VII. The next day on campus, among the named things, Chemistry Building, Student Union, a painter found a poet by the fountain.
“Hey,” a painter said, playing along, “I think I’ve seen you at the falls.”
A poet smiled at their conspiracy. “The falls,” they said, tasting the words. “Strange how we shrink things with names. There’s this whole caldera that holds a lake like the earth is cupping water in its palms. The river drifts along until gravity catches it off guard, then it’s all white ribbons and rage. The roar that makes monasteries of the mouth.”
Their face betrayed for a moment the irony in those words.
“And hidden in the rocks, this impossible ledge where the mist writes on your skin, then erases what it wrote.”
A painter nodded, bashful, unsure how to continue this dance of pretending to be strangers when their mouths had already told each other everything.
VIII. A poet kissed a painter again the next day, longer this time, and their mind reorganized its atlas.
The place wasn’t the falls anymore, wasn’t the caldera or the lake. It was the coordinates of a poet’s mouth, the longitude of their laughter, the elevation where their silence meant more than any sound.

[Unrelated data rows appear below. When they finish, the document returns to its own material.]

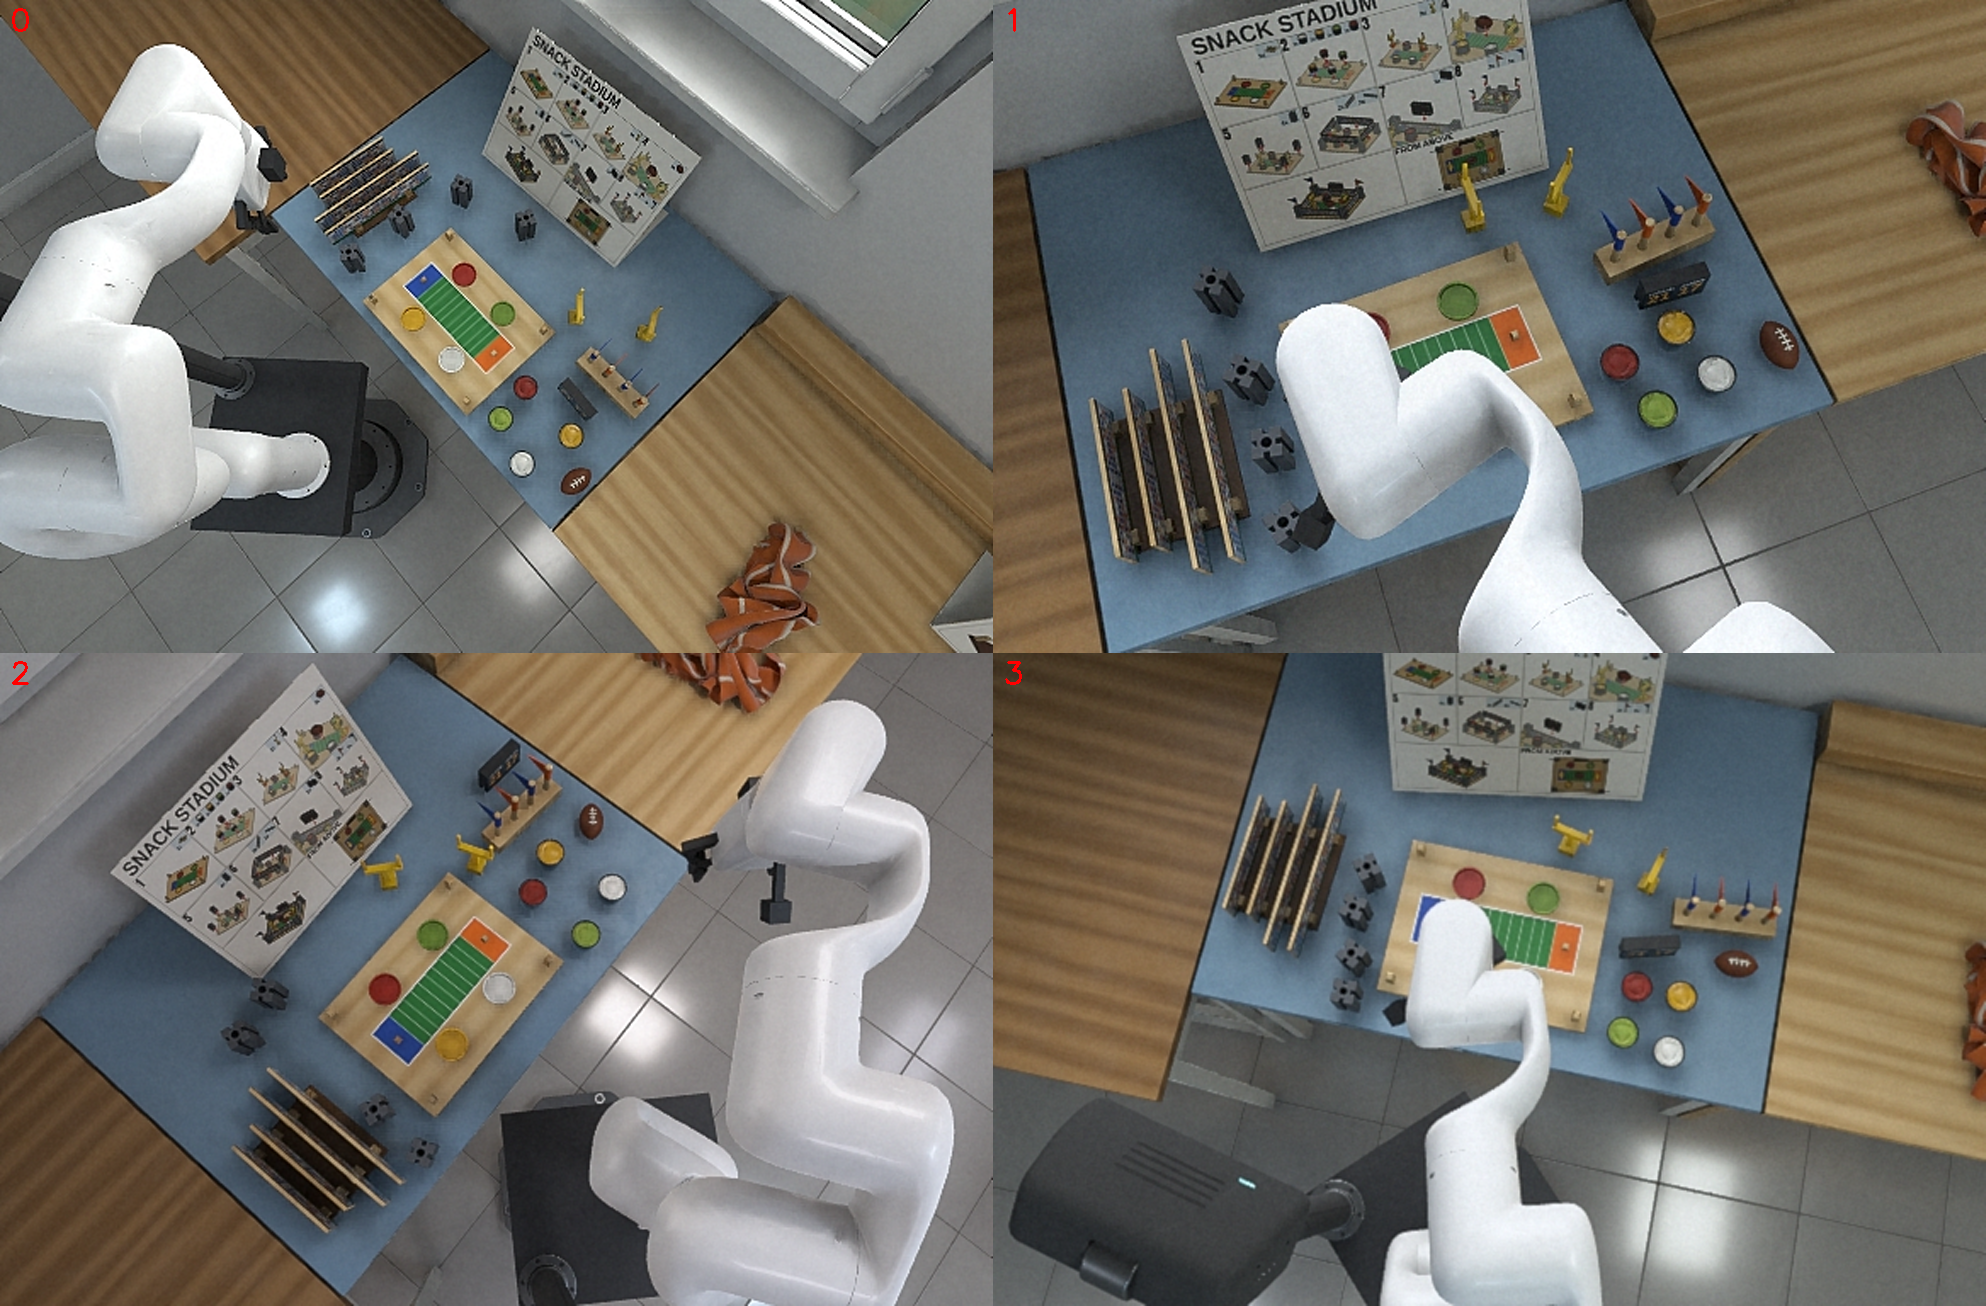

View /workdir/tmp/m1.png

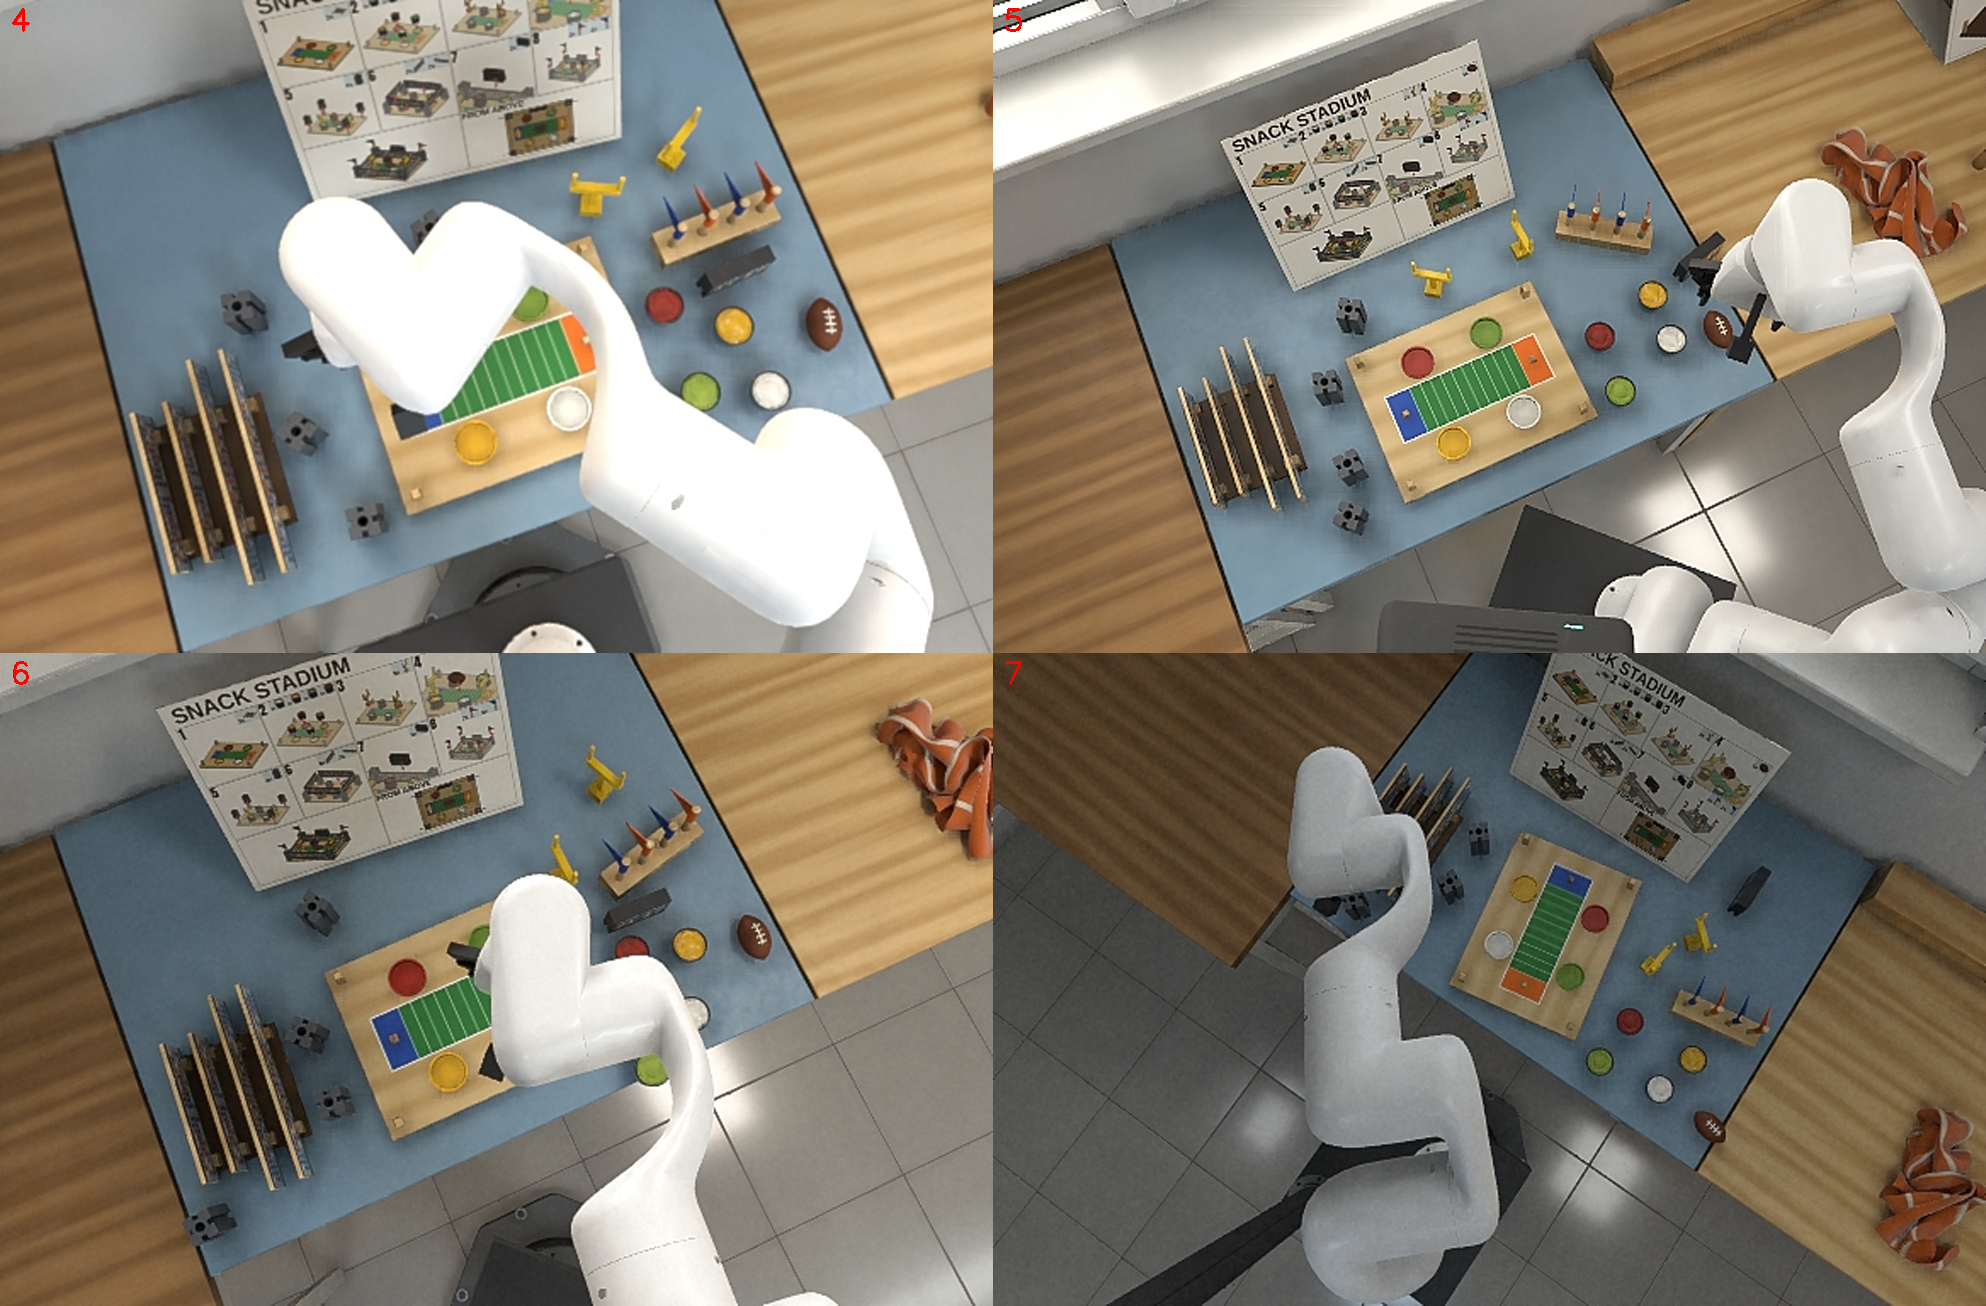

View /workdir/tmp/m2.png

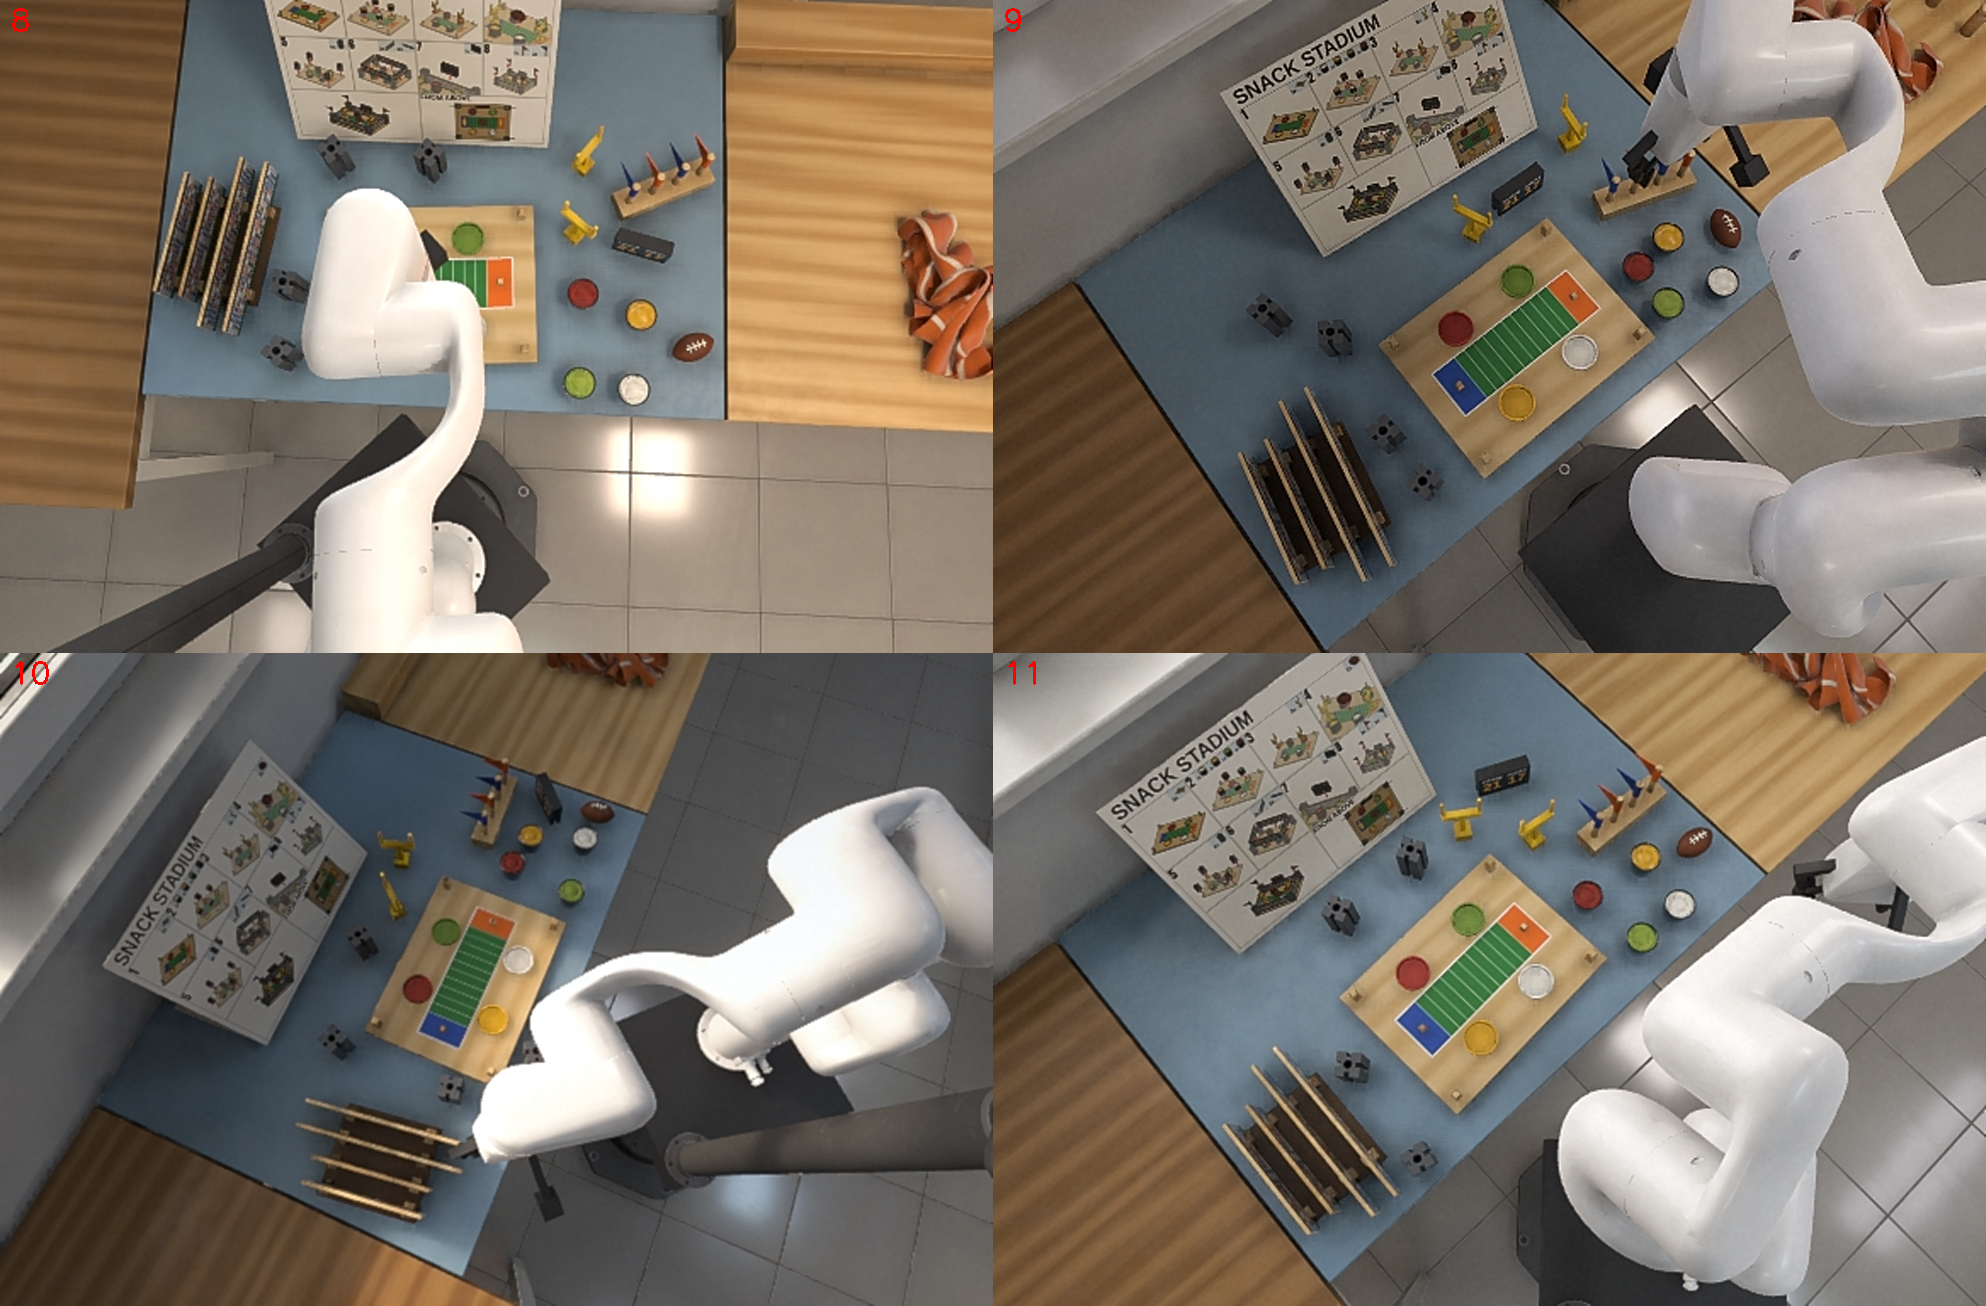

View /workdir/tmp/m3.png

A painter thought: maybe unnamed things grow larger in the dark, like pupils dilating, like love before we call it love.
IX. Three days later, on campus, near the same fountain, a painter found a poet again.
“You know I really like you,” a painter said, the words tumbling like water over an edge they couldn’t see. “And I am just wondering, what is this to you? What would we even call it, you and I?”
A poet’s face closed like a book returning to its shelf, like a door remembering what it was built for.